Dakar reste un problème entier pour Benno comment comptez-vous vous y prendre ?
 
Dakar est une localité incontournable pour les élections à venir : d’abord c’est la capitale, ensuite c’est le premier département et forcément nous avons de nombreux défis à relever : celui de gagner toutes les 19 communes du département. Nous devons faire le maximum en étant mobilisés, régler nos contradictions au sein de Dakar, parce que nous en avons, avoir des convergences de vue sur ce que nous voulons faire et ou nous voulons aller, comment nous devons y aller.
 
Vous avez été candidate à la mairie de Sicap Liberté en 2014 sous la bannière de votre propre parti, maintenant que vous êtes de l'Apr, nourrissez-vous toujours les mêmes ambitions pour votre commune ?
 
A cette époque, je pouvais me permettre de donner toutes mes positions mais aujourd’hui, je suis dans l'Apr qui est au niveau da la coalition Benno Bokk Yakaar.
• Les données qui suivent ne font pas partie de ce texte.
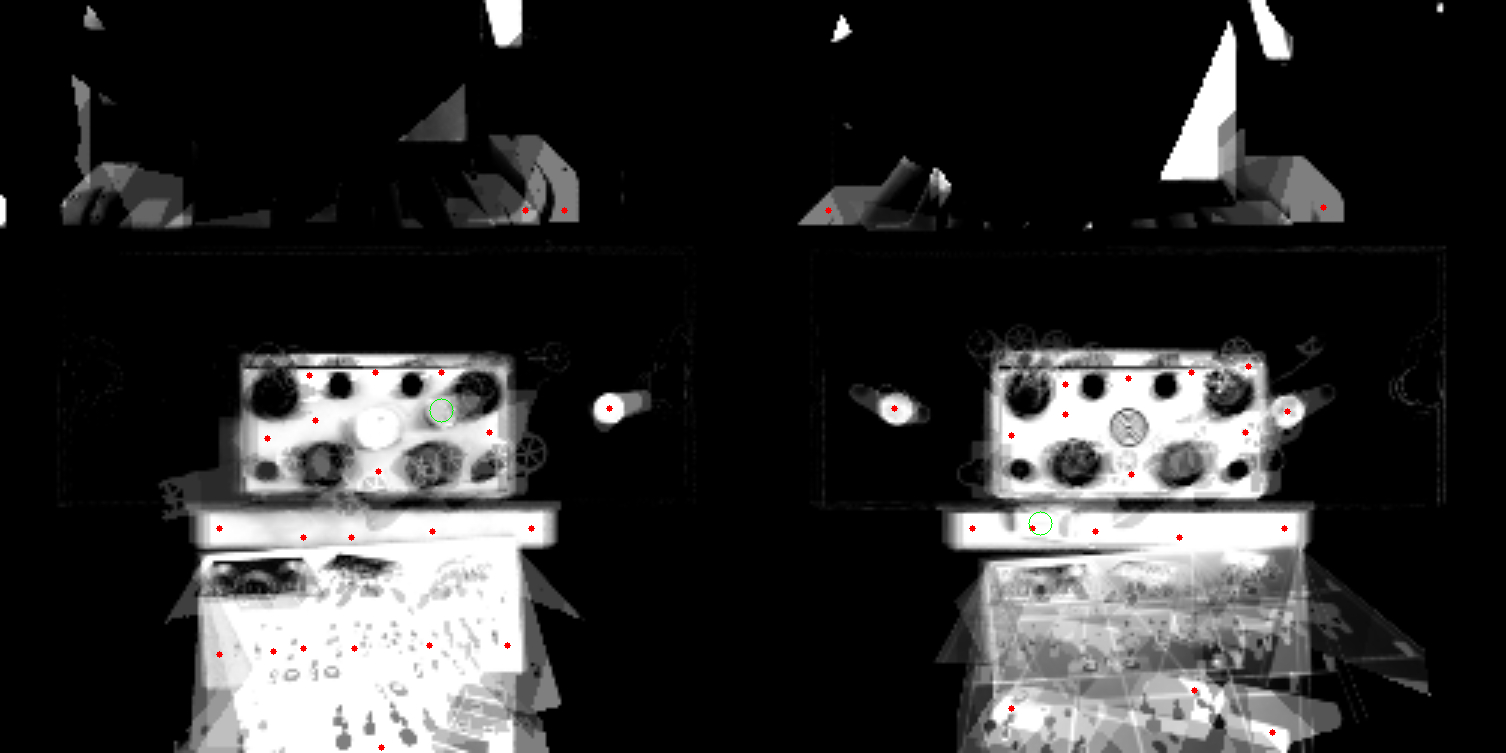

Donc nous attendrons de voir quelle sera la décision de la conférence des leaders, mais déjà en notre sein, au niveau de la commune, nous avons un Benno Bokk Yakaar fort coordonné par le maire de la coalition Santi Sène Agne avec qui nous nous retrouvons régulièrement. Pour le moment, il n’y a aucune difficulté majeure. Mais comme je l’ai indiqué, nous sommes en politique et il y a toujours des frustrations.
 
Quels rapports entretenez-vous avec vos camarades de parti ?
 
Je suis un militant engagé et mon militantisme dépasse des individualités ou des personnes. Je me suis engagé pour un principe, pour la République et j’ai choisi comme leader le Président Macky Sall. Il n’y a pas de demi-mesure dans ce que je fais et tout ce que cela demande comme  comportement, action, dépassement, je le fais. Quand je suis en politique, je ne vois pas de visages. Je ne dissocie pas l’engagement politique de mon patriotisme.